In this way, practitioners of international relations can not only grasp the rough distribution of power capacity in the world, they can also combine that estimate of raw power with an understanding of historical power conversion strategies and apply that hybrid knowledge to specific ongoing or potential conflicts.  Still, it must remain obscured in the fog of the future whether the actors will successfully use one of Lukes’s faces of power to convert their resources into getting what they want. Power is never assured.

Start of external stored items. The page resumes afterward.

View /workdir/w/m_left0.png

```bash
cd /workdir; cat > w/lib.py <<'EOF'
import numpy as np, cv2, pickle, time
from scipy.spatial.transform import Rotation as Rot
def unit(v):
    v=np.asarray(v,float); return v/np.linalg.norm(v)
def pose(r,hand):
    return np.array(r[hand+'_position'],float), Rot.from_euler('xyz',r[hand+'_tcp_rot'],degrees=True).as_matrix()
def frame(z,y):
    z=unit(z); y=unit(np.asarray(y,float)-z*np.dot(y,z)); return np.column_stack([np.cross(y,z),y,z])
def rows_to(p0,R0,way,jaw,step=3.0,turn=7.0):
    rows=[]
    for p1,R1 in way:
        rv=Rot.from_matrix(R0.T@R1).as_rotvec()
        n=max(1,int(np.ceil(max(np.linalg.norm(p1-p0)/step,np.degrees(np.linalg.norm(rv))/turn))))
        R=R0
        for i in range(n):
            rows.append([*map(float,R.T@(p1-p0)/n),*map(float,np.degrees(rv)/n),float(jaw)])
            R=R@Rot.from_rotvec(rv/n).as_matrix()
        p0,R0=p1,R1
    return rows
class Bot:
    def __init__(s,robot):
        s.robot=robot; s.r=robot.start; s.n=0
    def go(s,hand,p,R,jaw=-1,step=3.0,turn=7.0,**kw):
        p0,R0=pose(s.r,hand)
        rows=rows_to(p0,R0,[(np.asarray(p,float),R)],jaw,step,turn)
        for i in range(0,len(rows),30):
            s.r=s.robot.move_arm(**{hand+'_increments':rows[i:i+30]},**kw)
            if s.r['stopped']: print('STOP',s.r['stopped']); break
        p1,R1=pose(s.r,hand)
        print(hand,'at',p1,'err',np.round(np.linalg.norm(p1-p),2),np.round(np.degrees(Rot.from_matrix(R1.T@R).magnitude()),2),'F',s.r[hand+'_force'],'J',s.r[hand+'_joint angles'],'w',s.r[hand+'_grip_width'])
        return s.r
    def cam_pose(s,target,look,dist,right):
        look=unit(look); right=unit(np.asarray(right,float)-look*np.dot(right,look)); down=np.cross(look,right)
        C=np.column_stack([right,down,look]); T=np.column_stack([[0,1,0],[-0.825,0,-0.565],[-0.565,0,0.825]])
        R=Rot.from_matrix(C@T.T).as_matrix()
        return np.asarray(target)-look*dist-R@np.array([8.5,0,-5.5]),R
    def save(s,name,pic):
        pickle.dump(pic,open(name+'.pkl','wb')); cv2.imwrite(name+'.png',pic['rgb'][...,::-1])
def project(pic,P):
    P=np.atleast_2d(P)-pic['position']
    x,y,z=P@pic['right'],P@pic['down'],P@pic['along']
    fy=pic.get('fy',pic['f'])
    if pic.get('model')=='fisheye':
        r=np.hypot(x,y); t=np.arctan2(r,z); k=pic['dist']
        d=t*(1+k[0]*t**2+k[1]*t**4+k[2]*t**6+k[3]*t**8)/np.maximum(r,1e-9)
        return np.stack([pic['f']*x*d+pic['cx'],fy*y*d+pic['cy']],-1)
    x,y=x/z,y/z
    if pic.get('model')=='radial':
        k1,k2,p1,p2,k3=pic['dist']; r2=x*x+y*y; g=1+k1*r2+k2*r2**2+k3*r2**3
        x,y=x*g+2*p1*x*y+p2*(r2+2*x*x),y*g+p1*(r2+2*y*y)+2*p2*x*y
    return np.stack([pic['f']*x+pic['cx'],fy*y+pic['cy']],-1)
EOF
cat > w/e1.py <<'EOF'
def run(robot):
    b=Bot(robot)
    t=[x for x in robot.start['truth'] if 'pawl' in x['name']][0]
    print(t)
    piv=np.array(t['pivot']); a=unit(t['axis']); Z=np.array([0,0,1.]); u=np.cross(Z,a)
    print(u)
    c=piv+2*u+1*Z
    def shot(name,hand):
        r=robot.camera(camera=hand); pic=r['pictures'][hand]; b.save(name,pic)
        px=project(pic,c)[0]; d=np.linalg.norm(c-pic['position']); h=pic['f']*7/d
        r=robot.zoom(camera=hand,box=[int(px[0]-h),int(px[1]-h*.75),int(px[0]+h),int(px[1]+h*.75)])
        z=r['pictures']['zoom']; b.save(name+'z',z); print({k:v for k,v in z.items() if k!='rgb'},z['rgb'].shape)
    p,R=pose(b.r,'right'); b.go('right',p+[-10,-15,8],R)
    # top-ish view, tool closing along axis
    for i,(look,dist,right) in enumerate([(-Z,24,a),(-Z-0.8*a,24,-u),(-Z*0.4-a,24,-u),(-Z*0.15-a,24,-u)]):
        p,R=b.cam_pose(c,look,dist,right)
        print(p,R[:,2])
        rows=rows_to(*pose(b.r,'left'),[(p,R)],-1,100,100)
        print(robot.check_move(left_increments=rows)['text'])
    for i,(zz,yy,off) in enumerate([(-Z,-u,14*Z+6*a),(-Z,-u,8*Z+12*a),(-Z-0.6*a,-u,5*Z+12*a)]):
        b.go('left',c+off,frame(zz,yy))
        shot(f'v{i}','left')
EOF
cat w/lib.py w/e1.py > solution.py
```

[1] Hart, Jeffery, “Three Approaches to the Measurement of Power in International Relations,” International Organizations, Vol. 30, No. 2 (Spring 1976), 296.
[2] This definition has its basis in Figure 1.1 in Joseph Nye’s The Future of Power (New York: PublicAffairs, 2011) 11.
[3] Nye, Joseph S. Jr, The Future of Power (New York: PublicAffairs, 2011), 8.
[4] Nye, The Future of Power, 11.
[5] Ibid.
[6] Hart, Jeffery, “Three Approaches to the Measurement of Power in International Relations,” International Organizations, Vol. 30, No. 2 (Spring 1976), 303.
[7] Dahl, Robert. “The Concept of Power,” Behavioral Science, 2:3 (July 1957), 202-203.
[8] Hart. “Three Approaches to the Measurement of Power in International Relations,” 292.
[9] Dahl, “The Concept of Power,” 202-203.
[10] Nye, The Future of Power,11.
[11] Bachrach, Peter, and Baratz,, Morton, “The Two Faces of Power,” American Political Science Review, Vol. 56, Issue 4 (December 1962), 952.
[12] Nye, The Future of Power, 14.
[13] Ibid, 16.
[14] Lukes, Steven, Power: A Radical View (New York: Palgrave Macmillan, 1974), 29.
[15] Nye, The Future of Power,
[16] Beckley, Michael. “The Power of Nations: Measuring What Matters.” International Security, Vol. 43, No. 2 (Fall 2018), 12.
[17] Ibid, 12.
[18] Ibid, 14-15.
[19] Ibid, 21. Beckley multiplies total GDP by per capita GDP to approximate the net resources at a state’s disposal. It’s not a true net, but it works well enough for our purposes.